Jason didn’t say anything—just kept himself steady.
“I came to these parts before there was an Eliada. Why I came’s not your business in the particulars. There was some trouble up in Canada, put it that way. This was a good place to be; a quiet place. I learned my way around the hills, and the folk who lived here. And when Eliada came, with its hospital and its sawmill and its moneyed fucking fools . . . I learned to make myself useful. Know what’s most useful in Eliada?”
“Not woodcutting,” said Jason, and Bury laughed humourlessly.
“It’s tracking the folk that live here,” he said. “And I mean tracking. They live like animals, these folk, and they ain’t the kind of animals come running when you whistle.”
“You kill them too?”
“Be easier if we did,” said Bury, then corrected himself: “If the doctor did. No. He’s a scientist. Doesn’t kill folks if he can help it. So I and a couple other fellows’d climb up the mountain with him, and show ’em where the folks lived, and watch his back whilst he finished his business.”
Jason listened, and he watched too, and he saw that as the old man went on, it seemed more the old man was just that—a bent-over coot, telling stories over pipe smoke. Less a danger. Jason wondered if maybe he could take James Bury yet. And then did his best to hide that wondering.
“A year back, we climbed one of the mountains. There’s a clan living at the top of it. Folk call them Feeger. They don’t come down much, ever. And there were stories about them. The doctor—he got excited. There’s a book he’s got
—
The Jukes,
it’s called. He started wondering if this family weren’t another of those . . .”
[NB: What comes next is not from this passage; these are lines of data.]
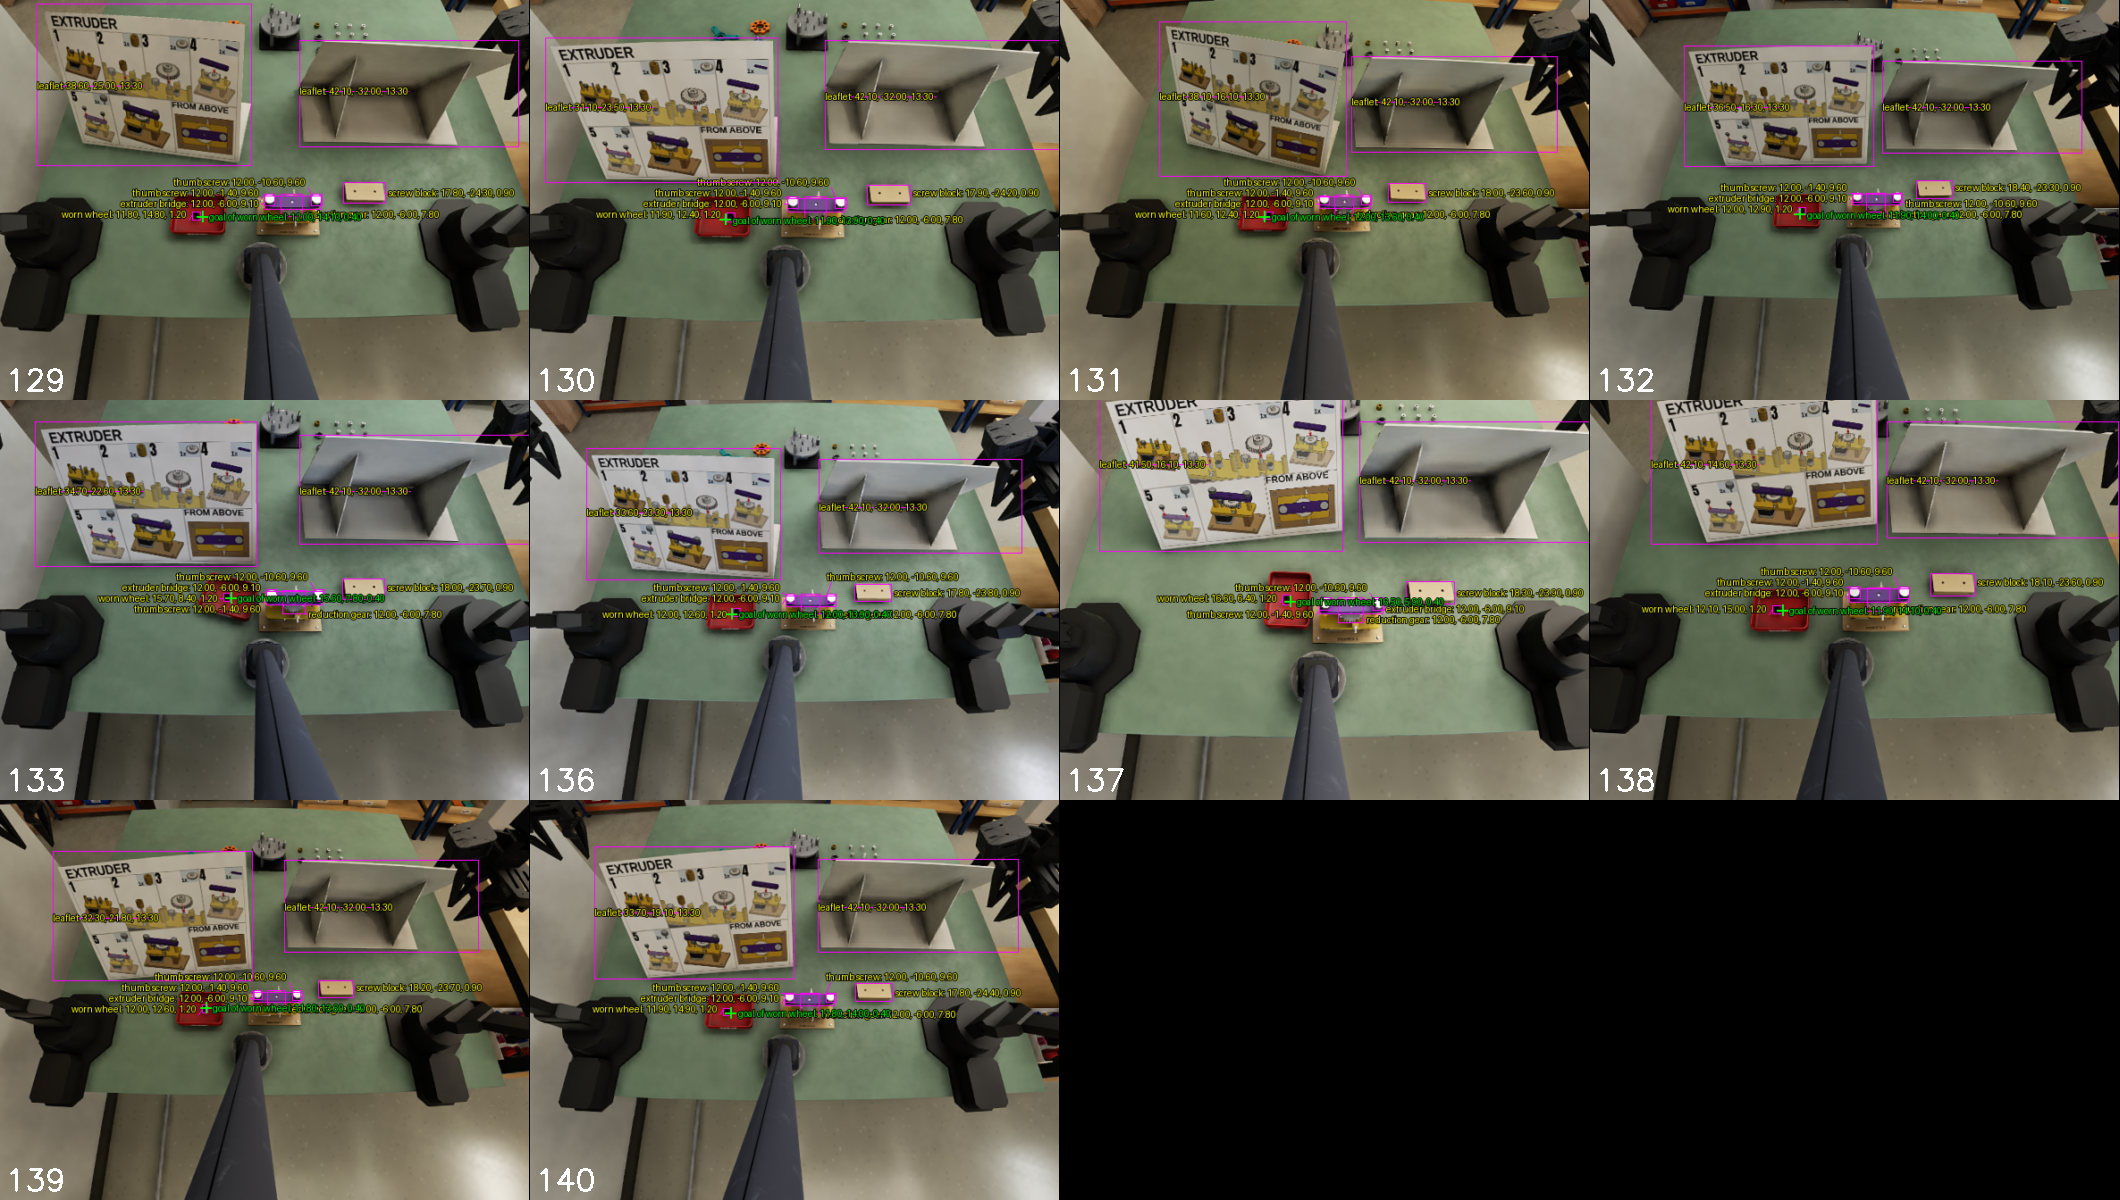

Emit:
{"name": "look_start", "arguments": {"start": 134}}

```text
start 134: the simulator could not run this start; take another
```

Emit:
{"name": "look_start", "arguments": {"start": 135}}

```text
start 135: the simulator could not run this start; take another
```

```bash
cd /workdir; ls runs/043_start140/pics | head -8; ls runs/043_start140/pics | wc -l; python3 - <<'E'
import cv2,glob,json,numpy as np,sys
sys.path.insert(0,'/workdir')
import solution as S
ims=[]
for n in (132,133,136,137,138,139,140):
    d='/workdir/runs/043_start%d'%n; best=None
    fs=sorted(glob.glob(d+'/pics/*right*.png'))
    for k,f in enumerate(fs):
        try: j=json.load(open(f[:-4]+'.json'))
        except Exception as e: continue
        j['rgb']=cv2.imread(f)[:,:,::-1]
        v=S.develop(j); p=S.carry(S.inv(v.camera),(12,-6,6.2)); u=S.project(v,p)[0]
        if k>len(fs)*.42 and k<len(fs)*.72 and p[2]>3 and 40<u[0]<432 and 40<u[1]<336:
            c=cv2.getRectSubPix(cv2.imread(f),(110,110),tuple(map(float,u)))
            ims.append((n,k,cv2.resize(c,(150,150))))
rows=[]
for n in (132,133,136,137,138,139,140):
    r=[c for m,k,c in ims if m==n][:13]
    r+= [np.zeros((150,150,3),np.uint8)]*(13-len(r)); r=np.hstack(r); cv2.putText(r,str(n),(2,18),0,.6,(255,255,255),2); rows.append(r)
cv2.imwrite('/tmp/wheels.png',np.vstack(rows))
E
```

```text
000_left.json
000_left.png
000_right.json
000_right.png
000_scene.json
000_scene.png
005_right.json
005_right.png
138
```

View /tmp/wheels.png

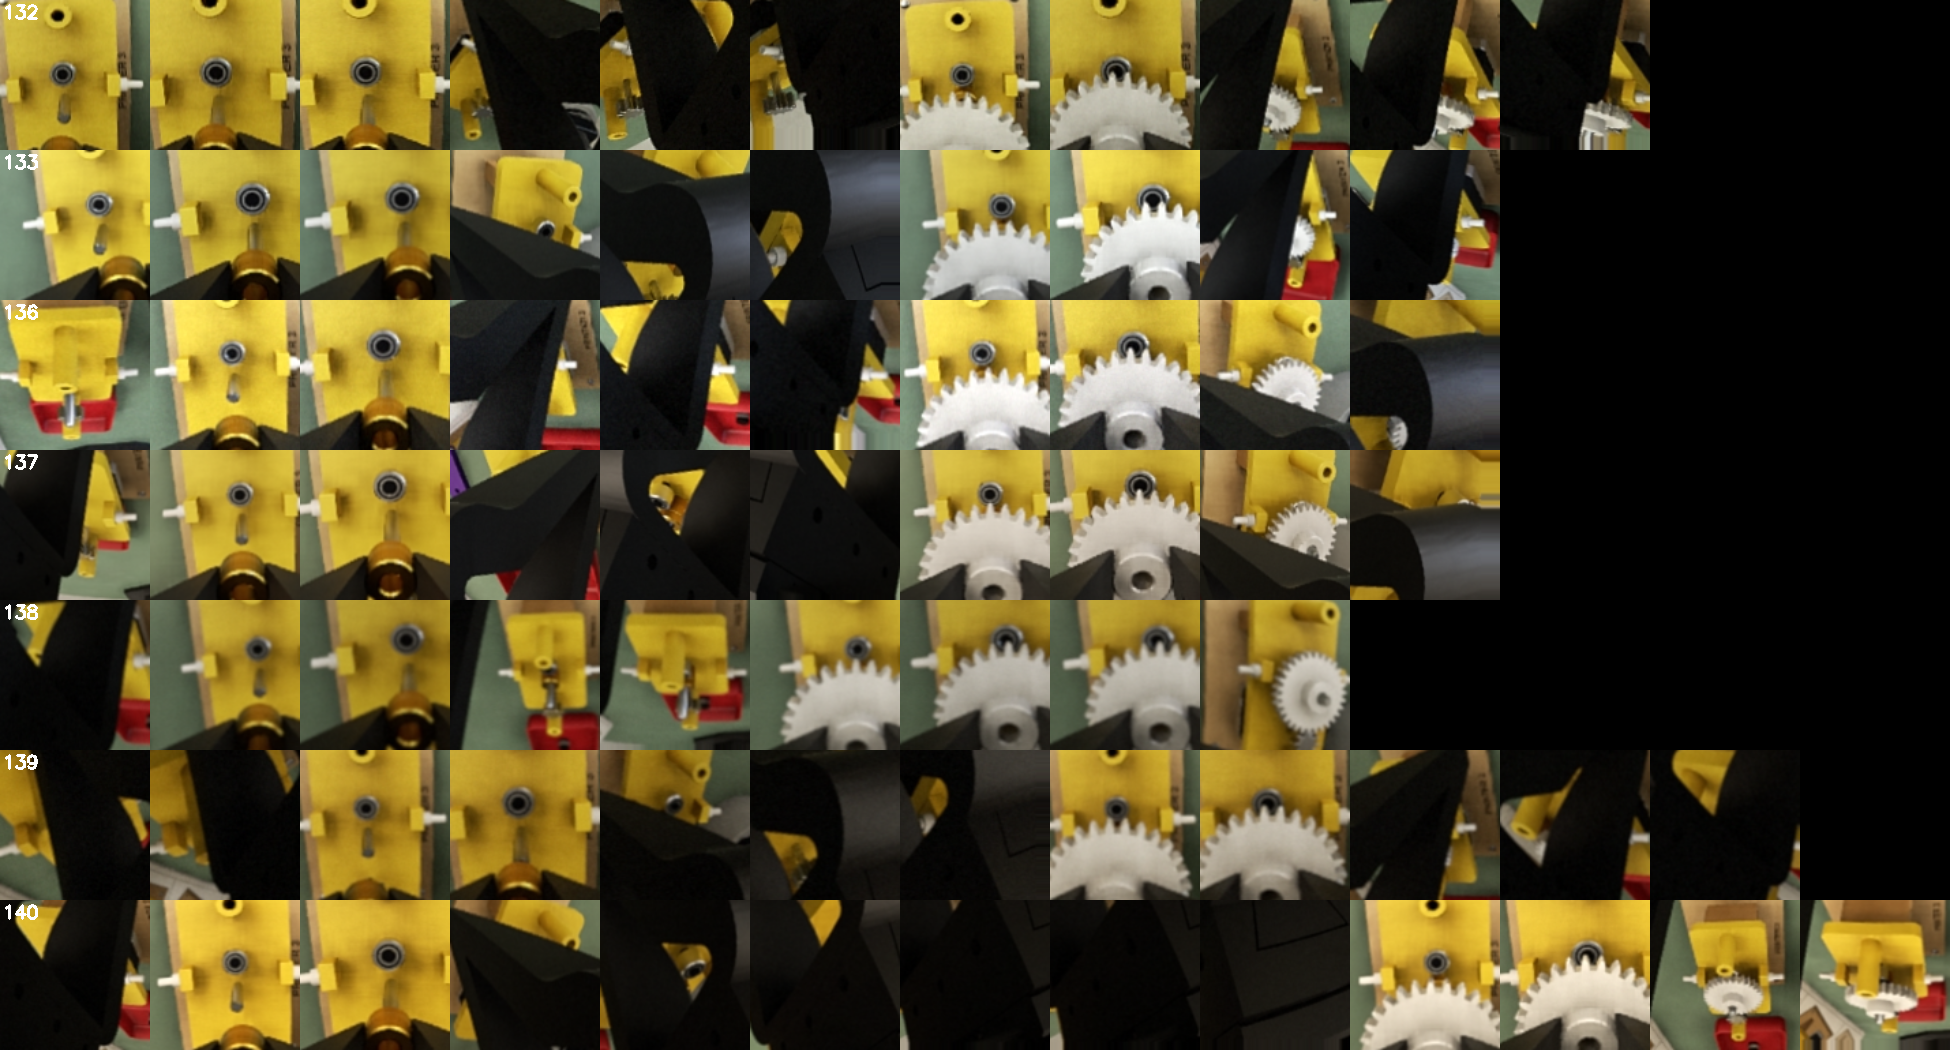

He went quiet at that, tucked his chin into his chest, and looked away. Jason might have been able to jump him then, but instead, he asked: “So is that Mister Juke out there . . . one of their children?”
Bury looked at him now. His eyes were wide and wet (almost, Jason thought, pleading).
“It was a child,” said Bury. “A beautiful child, full of light. I found it—me, James Bury . . . not the doctor—and I tell you, son. I could see the sky in its eyes. It went on forever.” And then, he made a fist, and Jason was sure he was going to strike . . . but he closed his eyes instead, and shook the fist in the air, and coughed.
“I got lost that night,” said Bury. “I been lost for most of the year. You said I tried to hang your nigger doctor, and you’re right. Because every so often—once every couple weeks, maybe—I could come up for air. And I figured, as things went on and got worse—that Mister Juke that Bergstrom was keeping, it wasn’t a beautiful child at all. So when it got out that night—when it went ranging . . . when that girl got sick with its seed . . .”
“Why’d you try to hang Waggoner?”
“Because, boy, no one in this town will hang Mister Juke. Hanging a nigger . . .
I don’t care how many sermons Garrison Harper gives out about compassion and community and good fucking manners. . . .”
“You got them riled enough to forget their manners,” said Jason. “Long enough to string up Mister Juke at the same time.”